Cara Lachmuth of Surfrider Vancouver Island, a group that conducts beach cleanups, is enthusiastic about the app.

“I think this is incredible. It’s such a great way to get people involved,” she said.

“No one else is documenting it like this and people love apps.

However, Lachmuth would like people to clean up smaller items, not just take photographs.

The app can also be adjusted to study other topics, such as ocean currents, natural disasters or the health of shellfish beds, Moran said.

Benoit Pirenne, ONC digital infrastructure associate director, said NOAA is mainly interested in significant debris and especially anything potentially dangerous or that could harbour invasive species.
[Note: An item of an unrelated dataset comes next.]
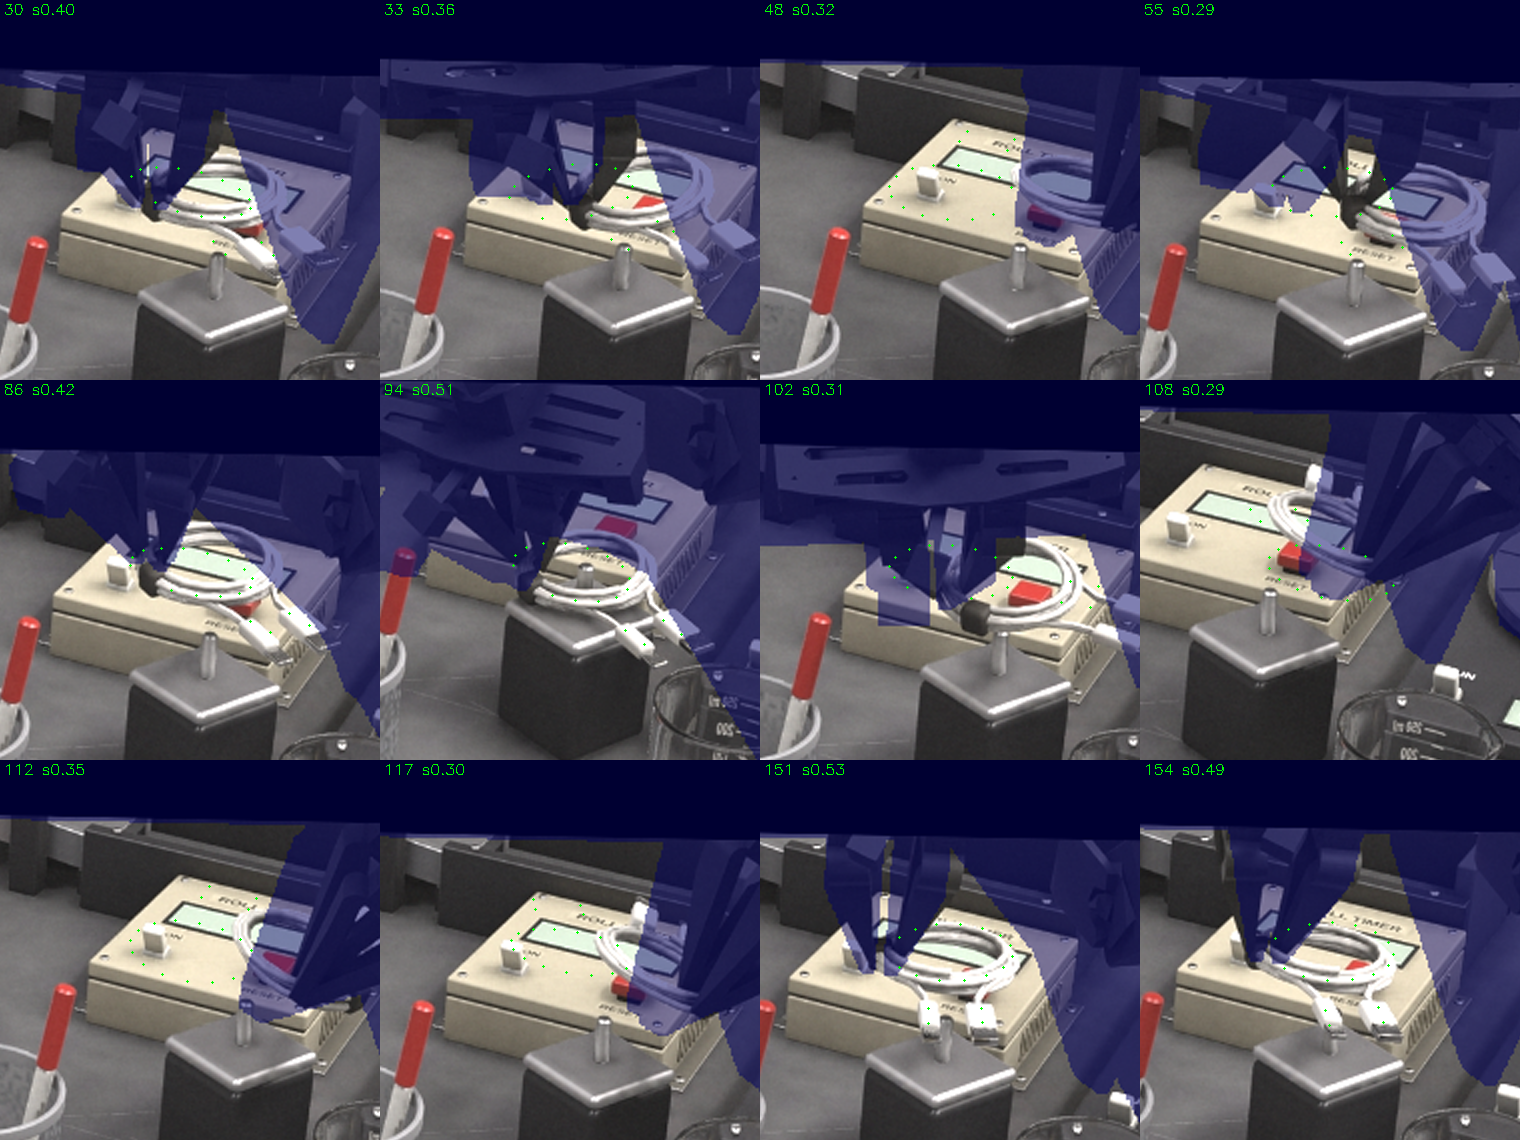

But information about other items can be used to fill in the pattern of landings and help volunteers clean up remote beaches.

NOAA’s latest map shows the main mass between Hawaii and Midway Atoll. It also confirmed tsunami items have been found from southern Oregon to Alaska and, as the field is about 650 kilometres offshore, is expected this winter to sweep many more items ashore.

Most of the 1.5 million tonnes of debris that did not sink after the tsunami is now floating beneath the surface, where it can’t be tracked by satellite.

“I don’t think we should be alarmed, but it will be wonderful for citizen scientists to help document these things,” said Moran, who is hoping hikers, kayakers, aboriginal communities and residents of coastal communities will download Coastbuster.

The app is simple to use and asks for basic descriptions of items, although there is room for additional information if someone wants to get more involved, Pirenne said.

Photos will also be uploaded to Flickr so people can browse items found in a certain area or track something that is being washed from beach to beach.

The app is currently available for Android phones and tablets. An iPhone version is under development.

To download it, search your phone’s app service for “coastbuster.”